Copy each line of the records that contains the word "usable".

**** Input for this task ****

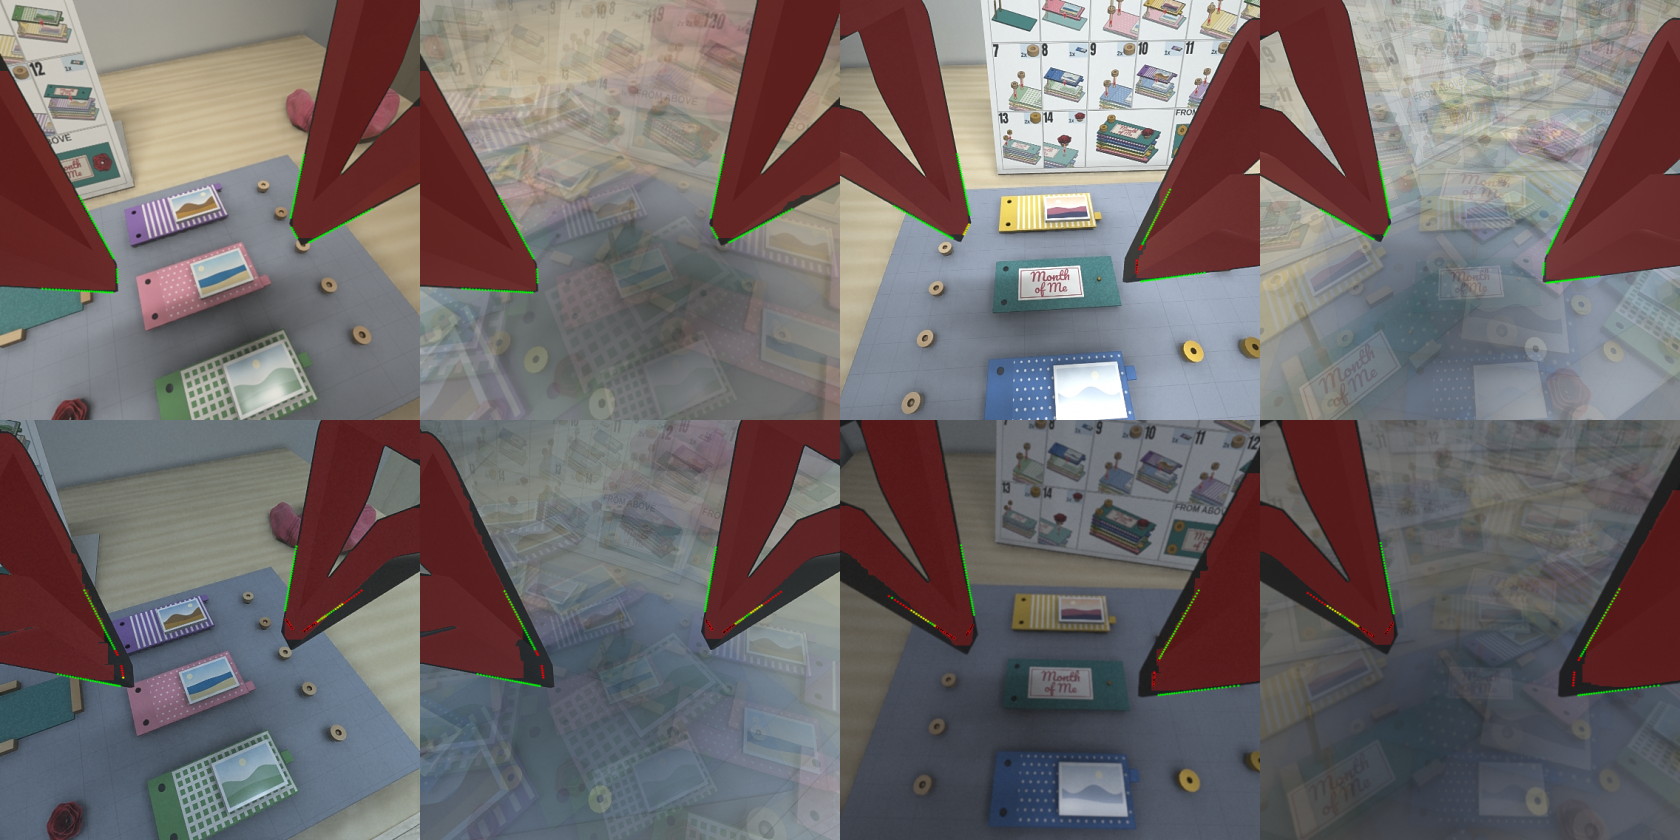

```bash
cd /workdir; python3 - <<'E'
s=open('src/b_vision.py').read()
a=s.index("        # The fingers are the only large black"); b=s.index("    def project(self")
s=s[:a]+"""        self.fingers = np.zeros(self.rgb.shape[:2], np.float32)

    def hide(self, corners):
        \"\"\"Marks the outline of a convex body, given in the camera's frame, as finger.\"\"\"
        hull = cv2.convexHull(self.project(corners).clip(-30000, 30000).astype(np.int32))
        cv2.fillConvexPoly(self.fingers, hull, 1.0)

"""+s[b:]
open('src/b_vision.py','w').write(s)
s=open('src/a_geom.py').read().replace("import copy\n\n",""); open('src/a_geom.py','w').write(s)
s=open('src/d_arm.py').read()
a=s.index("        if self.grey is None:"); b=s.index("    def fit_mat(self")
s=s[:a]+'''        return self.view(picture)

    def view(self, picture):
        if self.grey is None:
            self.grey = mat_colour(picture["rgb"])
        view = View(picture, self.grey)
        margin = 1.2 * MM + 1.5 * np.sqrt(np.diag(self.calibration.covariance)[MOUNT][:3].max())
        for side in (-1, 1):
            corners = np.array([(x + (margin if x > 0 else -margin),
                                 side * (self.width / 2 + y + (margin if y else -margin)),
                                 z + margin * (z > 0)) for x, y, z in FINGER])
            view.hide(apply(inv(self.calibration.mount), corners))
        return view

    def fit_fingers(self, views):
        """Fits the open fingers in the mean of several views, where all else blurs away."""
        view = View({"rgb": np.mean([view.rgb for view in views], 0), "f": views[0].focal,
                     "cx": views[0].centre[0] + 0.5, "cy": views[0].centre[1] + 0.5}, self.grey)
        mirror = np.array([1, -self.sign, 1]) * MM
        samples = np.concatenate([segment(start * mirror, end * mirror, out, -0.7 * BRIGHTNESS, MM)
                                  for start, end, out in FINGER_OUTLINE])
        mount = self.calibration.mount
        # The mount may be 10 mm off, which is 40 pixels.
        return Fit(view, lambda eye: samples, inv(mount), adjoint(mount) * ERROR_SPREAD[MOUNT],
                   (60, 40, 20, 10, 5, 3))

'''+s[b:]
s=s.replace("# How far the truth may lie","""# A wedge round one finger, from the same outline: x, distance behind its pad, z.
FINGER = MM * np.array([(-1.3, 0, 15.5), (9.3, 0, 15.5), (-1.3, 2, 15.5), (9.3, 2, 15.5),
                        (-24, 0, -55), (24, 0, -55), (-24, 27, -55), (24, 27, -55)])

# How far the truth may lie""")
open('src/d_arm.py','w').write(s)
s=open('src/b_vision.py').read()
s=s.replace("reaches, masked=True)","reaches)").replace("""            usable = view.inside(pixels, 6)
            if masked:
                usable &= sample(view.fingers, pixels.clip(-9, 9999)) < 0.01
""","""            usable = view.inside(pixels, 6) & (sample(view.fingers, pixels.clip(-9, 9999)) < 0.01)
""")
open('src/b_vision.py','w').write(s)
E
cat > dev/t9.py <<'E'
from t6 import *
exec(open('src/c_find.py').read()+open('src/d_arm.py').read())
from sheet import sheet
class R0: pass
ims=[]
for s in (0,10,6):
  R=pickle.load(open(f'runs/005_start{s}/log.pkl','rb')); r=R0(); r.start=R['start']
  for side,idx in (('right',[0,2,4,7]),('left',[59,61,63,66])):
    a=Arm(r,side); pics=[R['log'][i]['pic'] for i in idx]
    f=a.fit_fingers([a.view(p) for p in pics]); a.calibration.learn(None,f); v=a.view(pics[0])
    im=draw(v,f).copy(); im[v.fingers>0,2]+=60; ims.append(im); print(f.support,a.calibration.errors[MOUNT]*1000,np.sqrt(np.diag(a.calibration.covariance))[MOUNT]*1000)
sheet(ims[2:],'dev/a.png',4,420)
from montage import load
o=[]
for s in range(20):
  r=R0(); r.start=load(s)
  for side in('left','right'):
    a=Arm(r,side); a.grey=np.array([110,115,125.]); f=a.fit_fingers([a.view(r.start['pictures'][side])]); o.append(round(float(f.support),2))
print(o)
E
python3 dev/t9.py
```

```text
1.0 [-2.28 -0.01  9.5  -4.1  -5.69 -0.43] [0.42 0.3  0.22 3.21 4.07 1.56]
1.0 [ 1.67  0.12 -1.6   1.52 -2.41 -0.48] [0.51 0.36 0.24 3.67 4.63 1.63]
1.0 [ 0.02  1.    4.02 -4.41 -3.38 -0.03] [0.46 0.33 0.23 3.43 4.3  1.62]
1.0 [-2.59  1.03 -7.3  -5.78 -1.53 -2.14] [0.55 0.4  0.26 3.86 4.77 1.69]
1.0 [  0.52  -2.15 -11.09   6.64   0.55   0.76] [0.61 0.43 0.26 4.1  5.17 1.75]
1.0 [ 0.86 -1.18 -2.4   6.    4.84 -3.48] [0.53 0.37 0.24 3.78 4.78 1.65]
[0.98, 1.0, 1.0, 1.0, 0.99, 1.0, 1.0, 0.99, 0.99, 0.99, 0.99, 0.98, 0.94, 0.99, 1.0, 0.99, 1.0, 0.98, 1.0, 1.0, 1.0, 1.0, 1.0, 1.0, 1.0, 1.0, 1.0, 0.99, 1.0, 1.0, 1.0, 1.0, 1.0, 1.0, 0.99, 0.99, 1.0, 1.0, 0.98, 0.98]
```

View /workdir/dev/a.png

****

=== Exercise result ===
s=s.replace("reaches, masked=True)","reaches)").replace("""            usable = view.inside(pixels, 6)
                usable &= sample(view.fingers, pixels.clip(-9, 9999)) < 0.01
""","""            usable = view.inside(pixels, 6) & (sample(view.fingers, pixels.clip(-9, 9999)) < 0.01)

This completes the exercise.